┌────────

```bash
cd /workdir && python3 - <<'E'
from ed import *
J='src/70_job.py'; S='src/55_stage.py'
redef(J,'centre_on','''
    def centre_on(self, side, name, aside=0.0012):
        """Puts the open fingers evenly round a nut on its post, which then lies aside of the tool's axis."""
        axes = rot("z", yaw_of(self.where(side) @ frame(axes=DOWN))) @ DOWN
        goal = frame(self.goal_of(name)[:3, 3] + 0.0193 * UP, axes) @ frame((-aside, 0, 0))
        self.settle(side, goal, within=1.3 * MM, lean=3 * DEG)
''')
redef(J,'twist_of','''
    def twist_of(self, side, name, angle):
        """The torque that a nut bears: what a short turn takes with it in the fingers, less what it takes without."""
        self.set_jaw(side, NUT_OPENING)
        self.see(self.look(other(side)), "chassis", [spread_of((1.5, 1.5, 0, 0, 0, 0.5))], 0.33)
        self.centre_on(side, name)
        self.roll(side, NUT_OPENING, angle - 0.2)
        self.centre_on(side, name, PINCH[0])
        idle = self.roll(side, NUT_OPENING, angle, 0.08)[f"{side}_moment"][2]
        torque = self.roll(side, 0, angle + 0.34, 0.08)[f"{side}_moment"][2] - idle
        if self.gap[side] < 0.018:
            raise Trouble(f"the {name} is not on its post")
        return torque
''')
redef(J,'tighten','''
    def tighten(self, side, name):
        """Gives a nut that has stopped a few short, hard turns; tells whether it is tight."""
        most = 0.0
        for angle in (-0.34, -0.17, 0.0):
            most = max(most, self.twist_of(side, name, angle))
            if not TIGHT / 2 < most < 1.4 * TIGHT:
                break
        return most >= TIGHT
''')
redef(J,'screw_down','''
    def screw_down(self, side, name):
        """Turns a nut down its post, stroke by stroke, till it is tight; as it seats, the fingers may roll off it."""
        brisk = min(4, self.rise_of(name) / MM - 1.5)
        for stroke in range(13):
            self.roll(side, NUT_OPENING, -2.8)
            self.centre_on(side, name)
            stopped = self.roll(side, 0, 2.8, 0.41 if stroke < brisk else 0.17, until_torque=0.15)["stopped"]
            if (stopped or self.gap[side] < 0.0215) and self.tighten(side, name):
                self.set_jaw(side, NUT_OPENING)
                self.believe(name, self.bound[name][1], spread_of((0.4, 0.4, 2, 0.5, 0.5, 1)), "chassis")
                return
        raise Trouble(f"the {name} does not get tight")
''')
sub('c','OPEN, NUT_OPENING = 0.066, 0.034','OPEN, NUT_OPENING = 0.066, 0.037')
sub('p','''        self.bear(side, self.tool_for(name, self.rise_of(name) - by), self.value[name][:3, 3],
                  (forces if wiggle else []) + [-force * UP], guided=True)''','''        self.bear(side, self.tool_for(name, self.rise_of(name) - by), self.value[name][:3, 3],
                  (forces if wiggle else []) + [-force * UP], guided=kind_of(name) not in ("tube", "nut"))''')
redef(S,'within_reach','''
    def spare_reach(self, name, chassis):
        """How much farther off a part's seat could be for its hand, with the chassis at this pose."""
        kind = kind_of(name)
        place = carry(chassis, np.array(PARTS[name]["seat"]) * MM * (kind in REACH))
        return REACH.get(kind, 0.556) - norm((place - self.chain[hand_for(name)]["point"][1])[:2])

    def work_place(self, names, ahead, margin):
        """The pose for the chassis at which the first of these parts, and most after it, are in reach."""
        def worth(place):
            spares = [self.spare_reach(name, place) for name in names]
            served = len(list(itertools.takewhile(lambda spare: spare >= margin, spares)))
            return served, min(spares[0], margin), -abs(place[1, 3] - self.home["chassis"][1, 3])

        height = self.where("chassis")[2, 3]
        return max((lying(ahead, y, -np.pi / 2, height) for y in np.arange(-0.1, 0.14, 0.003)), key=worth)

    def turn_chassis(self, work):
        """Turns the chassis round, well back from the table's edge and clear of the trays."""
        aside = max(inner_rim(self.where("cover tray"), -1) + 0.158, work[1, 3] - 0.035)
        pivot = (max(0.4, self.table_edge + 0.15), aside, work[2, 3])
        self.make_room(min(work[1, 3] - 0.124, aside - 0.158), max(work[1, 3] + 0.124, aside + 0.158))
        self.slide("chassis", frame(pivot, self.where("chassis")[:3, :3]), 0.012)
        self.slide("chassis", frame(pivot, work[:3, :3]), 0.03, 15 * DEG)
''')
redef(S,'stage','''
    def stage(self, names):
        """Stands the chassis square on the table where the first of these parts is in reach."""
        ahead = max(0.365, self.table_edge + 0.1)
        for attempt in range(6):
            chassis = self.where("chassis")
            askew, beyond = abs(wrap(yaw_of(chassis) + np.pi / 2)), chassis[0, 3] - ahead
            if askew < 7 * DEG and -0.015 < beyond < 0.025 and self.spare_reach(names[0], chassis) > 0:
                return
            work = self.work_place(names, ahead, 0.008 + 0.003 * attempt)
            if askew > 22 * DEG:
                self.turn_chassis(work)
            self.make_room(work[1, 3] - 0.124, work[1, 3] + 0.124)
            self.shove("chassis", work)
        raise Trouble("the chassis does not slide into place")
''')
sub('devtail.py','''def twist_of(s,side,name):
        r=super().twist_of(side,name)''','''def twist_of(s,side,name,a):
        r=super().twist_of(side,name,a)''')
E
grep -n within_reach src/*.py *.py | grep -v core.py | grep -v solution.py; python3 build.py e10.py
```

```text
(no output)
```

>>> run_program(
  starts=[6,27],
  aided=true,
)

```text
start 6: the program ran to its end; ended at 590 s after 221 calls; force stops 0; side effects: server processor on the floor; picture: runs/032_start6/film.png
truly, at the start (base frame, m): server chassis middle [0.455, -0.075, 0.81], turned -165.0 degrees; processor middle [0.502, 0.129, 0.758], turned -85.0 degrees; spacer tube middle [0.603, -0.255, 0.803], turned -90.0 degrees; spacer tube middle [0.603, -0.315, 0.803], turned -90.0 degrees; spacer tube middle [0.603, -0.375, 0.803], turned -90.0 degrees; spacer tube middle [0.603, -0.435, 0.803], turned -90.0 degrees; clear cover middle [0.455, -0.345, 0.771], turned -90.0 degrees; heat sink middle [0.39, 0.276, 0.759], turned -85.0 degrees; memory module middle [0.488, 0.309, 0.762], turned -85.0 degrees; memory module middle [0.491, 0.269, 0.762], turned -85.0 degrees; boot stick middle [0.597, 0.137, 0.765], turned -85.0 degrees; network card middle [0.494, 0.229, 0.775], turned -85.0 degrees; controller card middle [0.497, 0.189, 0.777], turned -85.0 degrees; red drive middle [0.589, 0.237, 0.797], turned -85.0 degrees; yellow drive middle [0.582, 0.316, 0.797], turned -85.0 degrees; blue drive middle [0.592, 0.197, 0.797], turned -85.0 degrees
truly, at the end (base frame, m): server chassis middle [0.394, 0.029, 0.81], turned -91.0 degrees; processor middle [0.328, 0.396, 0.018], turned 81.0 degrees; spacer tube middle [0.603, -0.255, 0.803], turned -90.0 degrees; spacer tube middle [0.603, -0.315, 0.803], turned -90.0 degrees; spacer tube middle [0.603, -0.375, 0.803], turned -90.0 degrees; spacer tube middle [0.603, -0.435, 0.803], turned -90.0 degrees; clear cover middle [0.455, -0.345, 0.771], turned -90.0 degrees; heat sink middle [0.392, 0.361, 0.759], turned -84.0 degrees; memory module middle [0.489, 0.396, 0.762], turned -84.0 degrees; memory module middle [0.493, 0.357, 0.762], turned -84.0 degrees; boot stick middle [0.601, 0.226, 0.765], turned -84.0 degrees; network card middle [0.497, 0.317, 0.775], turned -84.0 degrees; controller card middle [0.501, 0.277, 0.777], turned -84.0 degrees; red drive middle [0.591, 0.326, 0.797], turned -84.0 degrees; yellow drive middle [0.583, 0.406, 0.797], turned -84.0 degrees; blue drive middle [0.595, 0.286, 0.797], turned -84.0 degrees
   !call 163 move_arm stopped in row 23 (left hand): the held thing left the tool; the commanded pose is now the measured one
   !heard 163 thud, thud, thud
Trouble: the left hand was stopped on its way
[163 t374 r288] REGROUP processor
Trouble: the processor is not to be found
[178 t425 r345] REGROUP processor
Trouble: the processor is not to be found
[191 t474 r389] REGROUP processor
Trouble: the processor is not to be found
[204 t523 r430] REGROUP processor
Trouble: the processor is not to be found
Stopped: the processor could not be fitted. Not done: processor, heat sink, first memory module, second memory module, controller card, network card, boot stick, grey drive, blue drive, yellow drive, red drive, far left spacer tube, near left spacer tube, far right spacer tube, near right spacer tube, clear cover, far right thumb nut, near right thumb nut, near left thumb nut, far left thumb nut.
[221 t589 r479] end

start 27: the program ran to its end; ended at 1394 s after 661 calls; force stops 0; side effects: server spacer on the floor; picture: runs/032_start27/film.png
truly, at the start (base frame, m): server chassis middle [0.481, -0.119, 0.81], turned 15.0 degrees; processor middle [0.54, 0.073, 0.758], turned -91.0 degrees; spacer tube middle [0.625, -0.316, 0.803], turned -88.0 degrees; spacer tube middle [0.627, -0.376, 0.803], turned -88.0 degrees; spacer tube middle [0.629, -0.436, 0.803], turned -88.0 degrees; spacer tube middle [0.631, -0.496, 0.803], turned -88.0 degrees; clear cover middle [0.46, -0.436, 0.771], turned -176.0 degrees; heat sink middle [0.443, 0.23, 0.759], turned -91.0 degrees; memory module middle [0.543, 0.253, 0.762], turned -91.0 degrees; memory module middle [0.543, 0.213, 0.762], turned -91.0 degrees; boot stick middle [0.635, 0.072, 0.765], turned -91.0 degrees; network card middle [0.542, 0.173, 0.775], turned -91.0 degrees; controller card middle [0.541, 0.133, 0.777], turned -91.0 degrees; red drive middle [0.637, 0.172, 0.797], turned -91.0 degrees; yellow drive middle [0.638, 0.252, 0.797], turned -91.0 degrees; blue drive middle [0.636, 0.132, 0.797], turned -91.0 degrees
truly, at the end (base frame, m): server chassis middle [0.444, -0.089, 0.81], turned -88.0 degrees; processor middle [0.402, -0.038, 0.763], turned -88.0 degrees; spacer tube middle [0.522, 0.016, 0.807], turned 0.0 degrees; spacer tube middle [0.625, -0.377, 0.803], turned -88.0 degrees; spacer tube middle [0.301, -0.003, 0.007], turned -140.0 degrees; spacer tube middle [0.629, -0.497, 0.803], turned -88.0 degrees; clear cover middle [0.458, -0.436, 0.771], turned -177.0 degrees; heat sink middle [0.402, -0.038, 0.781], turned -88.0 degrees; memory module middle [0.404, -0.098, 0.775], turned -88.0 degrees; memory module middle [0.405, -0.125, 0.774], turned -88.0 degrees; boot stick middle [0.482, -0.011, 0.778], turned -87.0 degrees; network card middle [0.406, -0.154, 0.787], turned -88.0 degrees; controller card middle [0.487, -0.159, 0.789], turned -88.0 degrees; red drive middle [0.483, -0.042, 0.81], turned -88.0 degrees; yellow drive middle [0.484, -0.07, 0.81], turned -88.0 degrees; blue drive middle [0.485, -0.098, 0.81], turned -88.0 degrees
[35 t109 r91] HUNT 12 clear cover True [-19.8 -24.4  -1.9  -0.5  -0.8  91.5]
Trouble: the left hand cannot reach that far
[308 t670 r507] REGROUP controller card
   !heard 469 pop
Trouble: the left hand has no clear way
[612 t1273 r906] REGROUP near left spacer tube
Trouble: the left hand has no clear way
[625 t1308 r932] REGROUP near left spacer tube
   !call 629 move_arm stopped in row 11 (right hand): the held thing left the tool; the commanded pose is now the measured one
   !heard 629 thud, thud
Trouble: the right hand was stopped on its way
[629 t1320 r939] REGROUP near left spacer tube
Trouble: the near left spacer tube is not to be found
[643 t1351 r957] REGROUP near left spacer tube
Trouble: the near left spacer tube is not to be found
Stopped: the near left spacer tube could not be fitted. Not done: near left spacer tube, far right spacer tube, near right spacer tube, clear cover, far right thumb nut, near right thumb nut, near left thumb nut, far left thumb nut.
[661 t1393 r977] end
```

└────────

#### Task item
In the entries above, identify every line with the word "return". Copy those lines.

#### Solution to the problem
        return torque
        return most >= TIGHT
                return
        return REACH.get(kind, 0.556) - norm((place - self.chain[hand_for(name)]["point"][1])[:2])
            return served, min(spares[0], margin), -abs(place[1, 3] - self.home["chassis"][1, 3])
        return max((lying(ahead, y, -np.pi / 2, height) for y in np.arange(-0.1, 0.14, 0.003)), key=worth)
                return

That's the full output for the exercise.